A depressão Marta, que vai atingir esta madrugada Portugal Continental, “deverá ser mais severa que a Leonardo”, mas será “mais circunscrita”, afetando sobretudo as regiões de Leiria, Lisboa, Setúbal e Algarve.
Os efeitos desta nova tempestade vão começar a sentir-se a partir das 06:00 deste sábado, hora em que estão previstos períodos de chuva intensa e vento forte em vários pontos do país, sobretudo em Leiria, Lisboa, Santarém, Setúbal e Beja, com rajadas que podem atingir 100 quilómetros por hora e 120 nas zonas mais montanhosas.

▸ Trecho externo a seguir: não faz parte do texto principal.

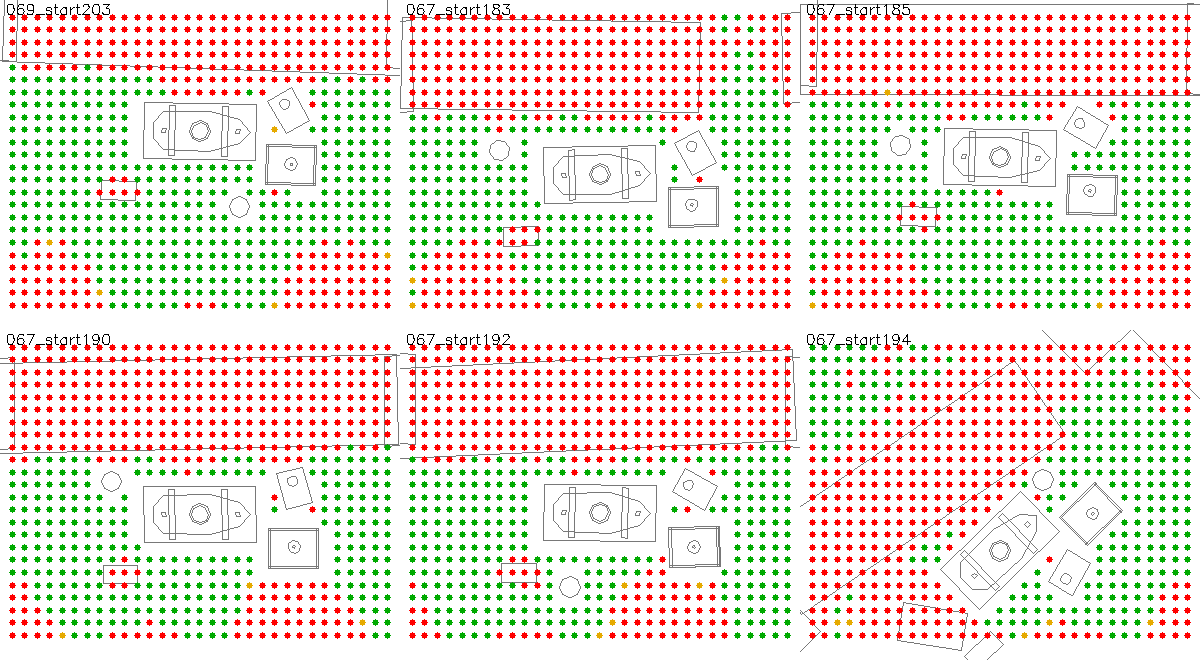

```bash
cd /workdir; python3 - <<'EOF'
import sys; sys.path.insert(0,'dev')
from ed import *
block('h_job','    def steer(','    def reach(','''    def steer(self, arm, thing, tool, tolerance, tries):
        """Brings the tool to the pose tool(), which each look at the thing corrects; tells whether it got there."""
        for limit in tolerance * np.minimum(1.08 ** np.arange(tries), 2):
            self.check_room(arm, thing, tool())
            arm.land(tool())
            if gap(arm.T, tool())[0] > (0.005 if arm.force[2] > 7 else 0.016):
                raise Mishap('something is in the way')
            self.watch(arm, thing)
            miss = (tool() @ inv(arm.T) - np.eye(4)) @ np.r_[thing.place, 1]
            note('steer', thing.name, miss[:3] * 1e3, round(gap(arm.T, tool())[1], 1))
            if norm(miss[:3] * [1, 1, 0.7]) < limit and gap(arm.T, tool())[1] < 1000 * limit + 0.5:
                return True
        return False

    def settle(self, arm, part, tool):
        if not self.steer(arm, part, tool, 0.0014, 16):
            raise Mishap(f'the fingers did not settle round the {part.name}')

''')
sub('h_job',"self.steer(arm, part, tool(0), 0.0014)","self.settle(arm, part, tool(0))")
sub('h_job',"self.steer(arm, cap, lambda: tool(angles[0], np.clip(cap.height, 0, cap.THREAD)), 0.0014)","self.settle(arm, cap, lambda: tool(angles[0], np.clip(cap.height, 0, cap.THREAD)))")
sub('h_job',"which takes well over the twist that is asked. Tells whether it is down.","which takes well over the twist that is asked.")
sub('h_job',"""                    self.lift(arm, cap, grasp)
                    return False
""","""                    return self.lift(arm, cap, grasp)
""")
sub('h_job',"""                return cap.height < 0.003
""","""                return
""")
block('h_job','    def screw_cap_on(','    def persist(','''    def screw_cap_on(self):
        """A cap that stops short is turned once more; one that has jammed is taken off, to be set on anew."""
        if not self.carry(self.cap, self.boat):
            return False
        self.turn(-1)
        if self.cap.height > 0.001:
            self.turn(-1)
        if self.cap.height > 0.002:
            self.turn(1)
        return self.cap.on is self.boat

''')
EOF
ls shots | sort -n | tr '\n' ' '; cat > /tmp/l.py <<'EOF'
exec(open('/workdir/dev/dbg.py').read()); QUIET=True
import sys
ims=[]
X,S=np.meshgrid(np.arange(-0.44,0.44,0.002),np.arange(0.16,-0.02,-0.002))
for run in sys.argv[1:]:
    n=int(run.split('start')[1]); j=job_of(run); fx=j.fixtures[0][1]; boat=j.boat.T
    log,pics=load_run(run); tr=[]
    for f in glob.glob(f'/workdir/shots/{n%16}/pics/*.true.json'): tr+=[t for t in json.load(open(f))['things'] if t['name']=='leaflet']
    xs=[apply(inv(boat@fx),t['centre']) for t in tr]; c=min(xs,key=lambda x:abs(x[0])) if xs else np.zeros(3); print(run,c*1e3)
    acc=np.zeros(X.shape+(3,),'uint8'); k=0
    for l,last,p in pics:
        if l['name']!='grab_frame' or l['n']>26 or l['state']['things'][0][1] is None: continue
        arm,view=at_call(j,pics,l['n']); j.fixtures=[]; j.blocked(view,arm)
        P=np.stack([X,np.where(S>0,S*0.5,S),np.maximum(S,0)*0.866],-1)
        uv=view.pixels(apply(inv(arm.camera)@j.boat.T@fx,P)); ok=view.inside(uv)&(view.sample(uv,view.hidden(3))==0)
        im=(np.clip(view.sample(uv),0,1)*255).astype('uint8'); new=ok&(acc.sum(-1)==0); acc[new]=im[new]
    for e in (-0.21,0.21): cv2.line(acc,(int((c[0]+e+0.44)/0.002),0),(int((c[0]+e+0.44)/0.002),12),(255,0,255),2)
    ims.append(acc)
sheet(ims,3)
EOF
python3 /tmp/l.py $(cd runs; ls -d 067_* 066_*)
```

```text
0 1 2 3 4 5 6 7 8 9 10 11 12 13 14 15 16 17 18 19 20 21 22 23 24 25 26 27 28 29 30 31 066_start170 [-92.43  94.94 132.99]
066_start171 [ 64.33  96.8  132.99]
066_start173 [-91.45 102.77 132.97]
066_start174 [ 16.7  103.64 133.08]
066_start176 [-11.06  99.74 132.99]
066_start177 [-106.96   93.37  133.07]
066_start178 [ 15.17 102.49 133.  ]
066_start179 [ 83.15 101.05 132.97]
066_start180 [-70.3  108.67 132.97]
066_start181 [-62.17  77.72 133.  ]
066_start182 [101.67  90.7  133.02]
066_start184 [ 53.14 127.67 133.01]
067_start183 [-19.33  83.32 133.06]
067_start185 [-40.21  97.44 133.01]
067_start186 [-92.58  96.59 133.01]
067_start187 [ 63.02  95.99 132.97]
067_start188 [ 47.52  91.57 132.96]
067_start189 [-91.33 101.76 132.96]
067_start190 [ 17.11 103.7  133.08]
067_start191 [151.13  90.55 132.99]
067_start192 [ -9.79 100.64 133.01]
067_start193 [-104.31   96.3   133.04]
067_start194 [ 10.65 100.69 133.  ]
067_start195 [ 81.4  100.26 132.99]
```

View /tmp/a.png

Segundo o climatologista Mário Marques, a região do Algarve será sobretudo afetada por ventos fortes, “durante todo o dia, não é só quatro ou cinco horas”, como se espera que aconteça nos distritos de Leiria, Lisboa, Setúbal e Beja, por exemplo.
Apesar de considerar que os valores das rajadas de vento já são “preocupantes”, o climatologista Carlos da Câmara acredita que esta tempestade “não será mais forte do que se supunha”. “O que acontece é que agora, com menos de 24 horas de antecedência, temos uma ideia mais fidedigna do que pode vir aí e das regiões que pode afetar”, sublinha.
A previsão de precipitação intensa preocupa sobretudo pelas zonas que serão afetadas, nomeadamente nas bacias dos rios Tejo, Sado e Mondego, onde os solos já estão muito saturados das chuvas acumuladas dos últimos dias. “As terras estão alagadas, as estruturas estão stressadas. Portanto, a probabilidade de nós termos sarilhos aumenta”, adverte Carlos da Câmara.
A este propósito, a ministra do Ambiente e da Energia, Maria da Graça Carvalho, assegurou que tudo está a ser feito para que o impacto da depressão Marta seja o menor possível, mas admitiu que pode ser necessário evacuar mais locais, além das já efetuadas em Alcácer do Sal, Ourém, Santarém, entre outros.
Para esta sexta-feira e sábado há um elevado risco de inundações nos rios Vouga, Águeda, Mondego, Tejo, Sorraia e Sado.
Com risco de inundações (não elevado) estão também os rios Lima, Cávado, Ave, Douro, Tâmega, Lis e Guadiana.
“Não é caso para pânico, mas é caso para muito cuidado”, sublinha o climatologista Carlos da Câmara, aconselhando a população a evitar deslocações desnecessárias e a ter cuidado com as estradas. “Não sair por razões lúdicas, só por necessidade, ter uma condição defensiva, não estacionar por baixo de árvores, não estacionar ao pé de muros”, recomenda.